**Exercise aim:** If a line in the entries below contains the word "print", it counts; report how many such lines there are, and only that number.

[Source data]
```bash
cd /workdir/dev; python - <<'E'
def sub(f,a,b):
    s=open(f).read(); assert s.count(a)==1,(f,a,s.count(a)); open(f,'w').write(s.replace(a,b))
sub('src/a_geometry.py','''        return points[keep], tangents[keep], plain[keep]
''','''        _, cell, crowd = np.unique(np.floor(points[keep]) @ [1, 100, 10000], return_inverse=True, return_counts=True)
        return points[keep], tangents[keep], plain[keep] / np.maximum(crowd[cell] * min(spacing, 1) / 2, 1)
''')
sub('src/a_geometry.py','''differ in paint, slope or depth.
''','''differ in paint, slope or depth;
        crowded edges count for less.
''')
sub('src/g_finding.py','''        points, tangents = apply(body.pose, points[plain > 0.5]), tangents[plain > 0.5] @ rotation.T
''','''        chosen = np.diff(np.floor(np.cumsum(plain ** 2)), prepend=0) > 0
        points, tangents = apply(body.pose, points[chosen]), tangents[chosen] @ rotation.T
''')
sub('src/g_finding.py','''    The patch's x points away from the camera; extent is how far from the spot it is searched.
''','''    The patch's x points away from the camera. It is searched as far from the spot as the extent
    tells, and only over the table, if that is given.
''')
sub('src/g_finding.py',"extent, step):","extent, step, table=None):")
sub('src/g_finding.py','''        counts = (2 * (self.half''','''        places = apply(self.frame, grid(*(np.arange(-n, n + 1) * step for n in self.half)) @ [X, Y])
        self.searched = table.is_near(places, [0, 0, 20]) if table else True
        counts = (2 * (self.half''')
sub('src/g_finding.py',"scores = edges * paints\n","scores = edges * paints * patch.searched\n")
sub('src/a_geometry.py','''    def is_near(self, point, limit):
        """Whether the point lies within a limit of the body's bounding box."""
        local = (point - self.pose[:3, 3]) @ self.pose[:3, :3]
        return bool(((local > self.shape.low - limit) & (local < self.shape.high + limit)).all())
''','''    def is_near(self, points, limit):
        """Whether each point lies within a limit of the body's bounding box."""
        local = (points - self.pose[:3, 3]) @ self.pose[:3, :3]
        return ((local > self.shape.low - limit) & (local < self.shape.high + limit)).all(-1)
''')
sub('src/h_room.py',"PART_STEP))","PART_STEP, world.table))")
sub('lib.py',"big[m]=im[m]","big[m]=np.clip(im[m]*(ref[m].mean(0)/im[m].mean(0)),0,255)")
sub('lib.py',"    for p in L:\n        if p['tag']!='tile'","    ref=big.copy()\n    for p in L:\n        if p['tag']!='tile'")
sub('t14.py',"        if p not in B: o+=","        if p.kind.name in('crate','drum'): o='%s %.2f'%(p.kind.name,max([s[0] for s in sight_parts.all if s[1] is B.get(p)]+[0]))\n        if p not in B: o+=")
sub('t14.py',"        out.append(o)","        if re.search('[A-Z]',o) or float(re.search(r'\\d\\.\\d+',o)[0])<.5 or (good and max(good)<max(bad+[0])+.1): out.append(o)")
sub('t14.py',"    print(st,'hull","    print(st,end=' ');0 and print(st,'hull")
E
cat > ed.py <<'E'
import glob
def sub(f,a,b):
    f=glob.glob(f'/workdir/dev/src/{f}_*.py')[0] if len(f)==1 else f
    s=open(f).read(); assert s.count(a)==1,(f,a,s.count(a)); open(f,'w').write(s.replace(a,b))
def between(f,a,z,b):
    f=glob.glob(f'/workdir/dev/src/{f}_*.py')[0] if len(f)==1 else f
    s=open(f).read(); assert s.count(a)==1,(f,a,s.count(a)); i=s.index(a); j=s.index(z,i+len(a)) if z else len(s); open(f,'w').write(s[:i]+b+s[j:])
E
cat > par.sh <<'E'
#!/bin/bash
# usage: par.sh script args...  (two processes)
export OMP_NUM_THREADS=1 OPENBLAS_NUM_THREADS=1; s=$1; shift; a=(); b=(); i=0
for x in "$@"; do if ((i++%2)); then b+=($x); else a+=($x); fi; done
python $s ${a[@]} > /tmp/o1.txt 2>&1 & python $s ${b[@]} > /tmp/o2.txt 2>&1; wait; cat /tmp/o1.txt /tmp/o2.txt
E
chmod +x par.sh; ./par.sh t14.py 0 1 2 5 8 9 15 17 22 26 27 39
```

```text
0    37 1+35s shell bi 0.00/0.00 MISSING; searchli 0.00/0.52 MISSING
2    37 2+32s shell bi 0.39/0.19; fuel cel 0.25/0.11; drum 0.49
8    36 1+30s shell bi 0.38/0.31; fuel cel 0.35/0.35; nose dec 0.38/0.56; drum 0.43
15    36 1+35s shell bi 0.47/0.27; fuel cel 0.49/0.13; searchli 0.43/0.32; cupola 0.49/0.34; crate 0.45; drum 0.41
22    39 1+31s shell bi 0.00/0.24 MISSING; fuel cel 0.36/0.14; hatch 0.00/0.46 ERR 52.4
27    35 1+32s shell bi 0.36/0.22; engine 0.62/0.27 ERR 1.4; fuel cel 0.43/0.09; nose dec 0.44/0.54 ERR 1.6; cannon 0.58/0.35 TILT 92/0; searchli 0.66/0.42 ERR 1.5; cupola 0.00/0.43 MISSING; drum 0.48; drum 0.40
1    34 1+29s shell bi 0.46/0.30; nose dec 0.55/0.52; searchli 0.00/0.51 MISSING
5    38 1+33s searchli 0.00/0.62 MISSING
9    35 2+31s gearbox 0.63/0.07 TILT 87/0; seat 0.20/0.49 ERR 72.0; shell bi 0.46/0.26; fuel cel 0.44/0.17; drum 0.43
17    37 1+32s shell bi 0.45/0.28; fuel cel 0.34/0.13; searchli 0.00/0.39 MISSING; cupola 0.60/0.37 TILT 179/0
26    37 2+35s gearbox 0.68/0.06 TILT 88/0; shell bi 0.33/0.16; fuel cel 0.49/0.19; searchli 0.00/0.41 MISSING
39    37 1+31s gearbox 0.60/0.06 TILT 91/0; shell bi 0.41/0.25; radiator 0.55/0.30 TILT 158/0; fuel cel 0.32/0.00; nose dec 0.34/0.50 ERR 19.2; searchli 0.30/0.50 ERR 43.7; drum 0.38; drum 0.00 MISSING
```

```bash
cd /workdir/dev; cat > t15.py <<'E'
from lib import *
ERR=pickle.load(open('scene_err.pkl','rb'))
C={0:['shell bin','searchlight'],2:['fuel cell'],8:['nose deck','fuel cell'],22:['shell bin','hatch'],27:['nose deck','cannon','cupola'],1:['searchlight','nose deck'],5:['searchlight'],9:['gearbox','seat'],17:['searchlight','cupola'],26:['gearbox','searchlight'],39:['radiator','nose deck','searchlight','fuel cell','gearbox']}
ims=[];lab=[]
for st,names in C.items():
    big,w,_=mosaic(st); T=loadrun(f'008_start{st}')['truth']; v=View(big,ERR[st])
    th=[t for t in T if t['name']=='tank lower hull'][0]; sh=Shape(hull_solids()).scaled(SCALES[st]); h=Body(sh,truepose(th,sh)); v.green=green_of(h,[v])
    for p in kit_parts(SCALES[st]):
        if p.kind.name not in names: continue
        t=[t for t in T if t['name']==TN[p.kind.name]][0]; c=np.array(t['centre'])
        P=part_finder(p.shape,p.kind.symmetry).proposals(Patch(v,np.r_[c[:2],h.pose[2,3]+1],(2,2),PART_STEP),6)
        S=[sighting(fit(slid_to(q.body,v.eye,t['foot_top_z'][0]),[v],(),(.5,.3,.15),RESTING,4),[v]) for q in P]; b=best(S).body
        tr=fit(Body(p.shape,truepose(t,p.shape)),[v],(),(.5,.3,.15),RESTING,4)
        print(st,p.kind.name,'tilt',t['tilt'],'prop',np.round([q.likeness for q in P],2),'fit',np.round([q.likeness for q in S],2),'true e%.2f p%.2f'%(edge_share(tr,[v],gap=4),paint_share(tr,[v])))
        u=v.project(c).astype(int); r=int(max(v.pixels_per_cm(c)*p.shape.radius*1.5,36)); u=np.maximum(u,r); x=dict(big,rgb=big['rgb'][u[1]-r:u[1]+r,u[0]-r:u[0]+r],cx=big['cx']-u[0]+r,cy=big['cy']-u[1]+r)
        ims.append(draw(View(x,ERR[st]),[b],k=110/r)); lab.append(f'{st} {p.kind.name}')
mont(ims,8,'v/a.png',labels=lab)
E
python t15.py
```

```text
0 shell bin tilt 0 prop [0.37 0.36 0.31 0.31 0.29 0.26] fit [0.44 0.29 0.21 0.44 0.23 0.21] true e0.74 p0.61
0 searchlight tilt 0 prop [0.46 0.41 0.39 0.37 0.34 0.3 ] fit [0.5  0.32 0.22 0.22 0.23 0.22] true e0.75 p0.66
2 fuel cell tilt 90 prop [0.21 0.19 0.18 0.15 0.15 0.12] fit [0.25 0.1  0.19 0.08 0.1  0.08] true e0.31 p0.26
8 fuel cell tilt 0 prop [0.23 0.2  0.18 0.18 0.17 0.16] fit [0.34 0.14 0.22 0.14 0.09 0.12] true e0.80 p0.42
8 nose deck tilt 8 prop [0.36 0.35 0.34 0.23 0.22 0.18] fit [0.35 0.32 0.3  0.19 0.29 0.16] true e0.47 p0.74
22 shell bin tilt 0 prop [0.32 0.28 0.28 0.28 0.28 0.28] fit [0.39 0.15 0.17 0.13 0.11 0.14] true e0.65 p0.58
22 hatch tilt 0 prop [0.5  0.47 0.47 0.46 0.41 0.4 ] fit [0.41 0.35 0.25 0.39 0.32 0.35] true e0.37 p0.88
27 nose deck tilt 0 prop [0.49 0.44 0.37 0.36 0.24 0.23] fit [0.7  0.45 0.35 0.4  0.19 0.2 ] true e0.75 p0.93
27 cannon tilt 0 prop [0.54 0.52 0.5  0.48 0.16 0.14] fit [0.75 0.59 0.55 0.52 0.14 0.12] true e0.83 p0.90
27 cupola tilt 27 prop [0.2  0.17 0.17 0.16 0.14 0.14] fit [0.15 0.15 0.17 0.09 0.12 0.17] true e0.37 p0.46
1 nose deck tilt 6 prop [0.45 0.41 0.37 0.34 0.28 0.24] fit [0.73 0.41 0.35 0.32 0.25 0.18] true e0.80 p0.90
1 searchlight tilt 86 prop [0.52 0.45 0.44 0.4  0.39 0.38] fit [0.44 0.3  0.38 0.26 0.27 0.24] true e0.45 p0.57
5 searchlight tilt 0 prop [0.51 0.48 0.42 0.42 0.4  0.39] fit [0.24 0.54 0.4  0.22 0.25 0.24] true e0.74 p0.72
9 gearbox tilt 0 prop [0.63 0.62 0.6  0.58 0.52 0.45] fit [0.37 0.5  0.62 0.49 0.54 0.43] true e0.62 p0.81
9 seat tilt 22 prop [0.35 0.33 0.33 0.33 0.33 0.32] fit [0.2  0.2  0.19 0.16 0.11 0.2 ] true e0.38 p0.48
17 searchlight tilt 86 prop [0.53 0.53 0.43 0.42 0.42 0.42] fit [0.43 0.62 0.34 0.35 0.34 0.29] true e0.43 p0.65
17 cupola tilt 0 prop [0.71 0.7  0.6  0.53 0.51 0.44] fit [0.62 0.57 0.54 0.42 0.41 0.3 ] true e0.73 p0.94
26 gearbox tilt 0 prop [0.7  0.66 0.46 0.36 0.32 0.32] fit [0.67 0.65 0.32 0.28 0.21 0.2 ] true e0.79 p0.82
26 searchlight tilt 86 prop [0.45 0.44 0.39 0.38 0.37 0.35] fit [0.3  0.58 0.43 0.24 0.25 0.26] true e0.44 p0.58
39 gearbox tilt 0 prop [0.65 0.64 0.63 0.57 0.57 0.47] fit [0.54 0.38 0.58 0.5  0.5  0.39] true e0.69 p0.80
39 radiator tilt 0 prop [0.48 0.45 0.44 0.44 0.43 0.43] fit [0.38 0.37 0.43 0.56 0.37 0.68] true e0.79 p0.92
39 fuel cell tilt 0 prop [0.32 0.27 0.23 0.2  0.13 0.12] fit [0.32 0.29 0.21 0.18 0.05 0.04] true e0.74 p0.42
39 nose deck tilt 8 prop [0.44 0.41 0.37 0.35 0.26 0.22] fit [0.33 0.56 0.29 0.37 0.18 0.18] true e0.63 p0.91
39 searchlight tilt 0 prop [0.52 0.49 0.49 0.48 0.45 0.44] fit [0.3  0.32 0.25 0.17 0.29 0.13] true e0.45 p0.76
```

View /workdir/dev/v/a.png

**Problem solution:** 2